Fact #1 - All the New Testament books were written and distributed among the congregations of Christ BEFORE the end of the first century.
A bare assertion. You have repeatedly been asked to produce evidence for this and have repeatedly failed to do so, so it does you no credit to keep harping on about this being a 'fact'.
Fact #2 - Tetullian speaks of the "entire volume" of "Christian scriptures" established BEFORE either Marcion or Valentinus came on the scene in history and Marcion produced what Tertullian accused as a stripped down and edited version of the New Testament scriptures as early as 140 A.D.
Marcion's Canon included only 10 letters of Paul plus the Gospel of Luke. If you want to cite Tertullian then be careful! - he also was a firm advocate of Apostolic Succession, so choose your friends carefully! Tertullian, in
Adversus Marcion says that Marcion 'mutilated' Luke's Gospel and also rejected the other three, together with Paul's Pastoral Epistles; however, Tertullian does not mention 2 Peter,
James, II Jn or III Jn and elsewhere cites the
Shepherd of Hermas with approval. All fo this is rather a stretch to claiming that the whole 27-book NT was in place by c 140 AD!
You simply do not have sufficient data to deny what these two facts confirm to be the case long before Rome canonized scriptures. Your argument is akin to denying that Alexandria had a complete gospel as early as the 2nd century because we only find papyi fragments instead of a whole gospel. Such reasoning shelfs all common sense just because we cannot find a copy of "the entire volume" that Tertullian vehemently states existed and cannot be added unto or subtracted from whether by the addition or subtraction practiced by Marcion or by faulty intepretations practiced by Valentinus.
And you haven't proved it either!
Why is it then you nor anyone else on this forum was able to overthrow what I said. Go back and look at your response! You could not overthrow the evidence all you could do is pronounce anathema's on the evidence presented. I took you to task for the overall context of Isaiah 8, the immediate context of Isaiah 8:14-20 and its direct use by Christ and the Apostles in the New Testament and the immediate context.

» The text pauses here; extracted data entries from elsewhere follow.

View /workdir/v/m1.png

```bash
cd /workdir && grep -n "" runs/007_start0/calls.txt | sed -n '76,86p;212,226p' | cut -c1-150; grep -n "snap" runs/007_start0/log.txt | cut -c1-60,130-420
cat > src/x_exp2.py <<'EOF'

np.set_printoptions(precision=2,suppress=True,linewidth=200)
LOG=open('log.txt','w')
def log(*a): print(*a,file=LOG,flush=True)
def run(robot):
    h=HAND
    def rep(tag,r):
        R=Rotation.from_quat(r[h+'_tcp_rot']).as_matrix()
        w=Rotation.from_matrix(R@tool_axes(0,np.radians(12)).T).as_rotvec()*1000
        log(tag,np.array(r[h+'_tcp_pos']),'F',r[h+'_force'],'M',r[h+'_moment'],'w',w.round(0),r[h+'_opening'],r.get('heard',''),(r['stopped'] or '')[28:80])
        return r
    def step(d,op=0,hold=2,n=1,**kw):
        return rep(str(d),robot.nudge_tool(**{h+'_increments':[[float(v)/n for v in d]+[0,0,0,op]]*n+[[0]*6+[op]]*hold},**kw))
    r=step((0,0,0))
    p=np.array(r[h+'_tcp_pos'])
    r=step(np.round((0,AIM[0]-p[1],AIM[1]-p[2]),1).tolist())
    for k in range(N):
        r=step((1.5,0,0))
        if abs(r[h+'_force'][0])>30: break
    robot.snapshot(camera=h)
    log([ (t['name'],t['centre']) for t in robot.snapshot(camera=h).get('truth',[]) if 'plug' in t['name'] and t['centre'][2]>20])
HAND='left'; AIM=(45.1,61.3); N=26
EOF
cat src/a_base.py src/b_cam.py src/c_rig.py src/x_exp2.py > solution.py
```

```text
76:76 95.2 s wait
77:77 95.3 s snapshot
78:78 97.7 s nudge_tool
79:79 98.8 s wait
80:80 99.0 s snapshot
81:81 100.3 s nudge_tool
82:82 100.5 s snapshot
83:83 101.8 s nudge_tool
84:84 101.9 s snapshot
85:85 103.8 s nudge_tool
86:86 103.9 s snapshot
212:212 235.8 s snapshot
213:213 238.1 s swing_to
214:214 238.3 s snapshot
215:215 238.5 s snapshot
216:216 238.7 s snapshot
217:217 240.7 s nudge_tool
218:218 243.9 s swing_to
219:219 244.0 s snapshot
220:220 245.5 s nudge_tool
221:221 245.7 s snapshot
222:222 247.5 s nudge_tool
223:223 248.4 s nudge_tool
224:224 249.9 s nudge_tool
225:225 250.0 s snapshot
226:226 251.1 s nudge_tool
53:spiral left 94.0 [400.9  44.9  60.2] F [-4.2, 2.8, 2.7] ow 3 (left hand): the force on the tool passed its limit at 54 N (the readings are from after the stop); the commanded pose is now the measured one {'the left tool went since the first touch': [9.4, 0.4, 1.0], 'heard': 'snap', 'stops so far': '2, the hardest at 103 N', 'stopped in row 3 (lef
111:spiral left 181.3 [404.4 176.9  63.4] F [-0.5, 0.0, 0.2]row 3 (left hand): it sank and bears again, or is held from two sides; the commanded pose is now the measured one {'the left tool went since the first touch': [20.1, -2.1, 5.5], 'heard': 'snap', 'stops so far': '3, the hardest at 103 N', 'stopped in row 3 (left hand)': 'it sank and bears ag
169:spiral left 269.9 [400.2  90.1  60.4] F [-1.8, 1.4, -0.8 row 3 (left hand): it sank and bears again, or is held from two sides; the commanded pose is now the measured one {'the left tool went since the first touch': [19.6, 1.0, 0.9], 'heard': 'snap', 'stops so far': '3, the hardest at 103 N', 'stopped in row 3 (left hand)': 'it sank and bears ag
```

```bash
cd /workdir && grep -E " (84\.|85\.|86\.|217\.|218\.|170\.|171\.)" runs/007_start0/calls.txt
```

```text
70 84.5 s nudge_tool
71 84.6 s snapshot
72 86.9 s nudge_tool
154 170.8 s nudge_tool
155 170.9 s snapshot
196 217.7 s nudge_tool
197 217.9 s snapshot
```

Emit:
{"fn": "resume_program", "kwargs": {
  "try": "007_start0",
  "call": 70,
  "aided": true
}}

You did not and could not refute contextual based evidence placed in your faces. I would be more than happy to repeat it!
Neither could you or any other pro-Catholic soterioligical advocates on this forum repudiate my interpetations of 2 Tim. 3:16-17 or 2 Peter. 1:17-21. I would be more than happy to repeat the specifics you could not deal with.
I think that was me you were quoting not TS. The point is that that doesn't help us with determining why
James and
Revelation are in the Canon but
Didache and
Barnabas (for example) are not. All of them claim to be authored by an Apostle or Apostles, but only the first two are in (and weren't as far as your friend Tertullian was concerned!).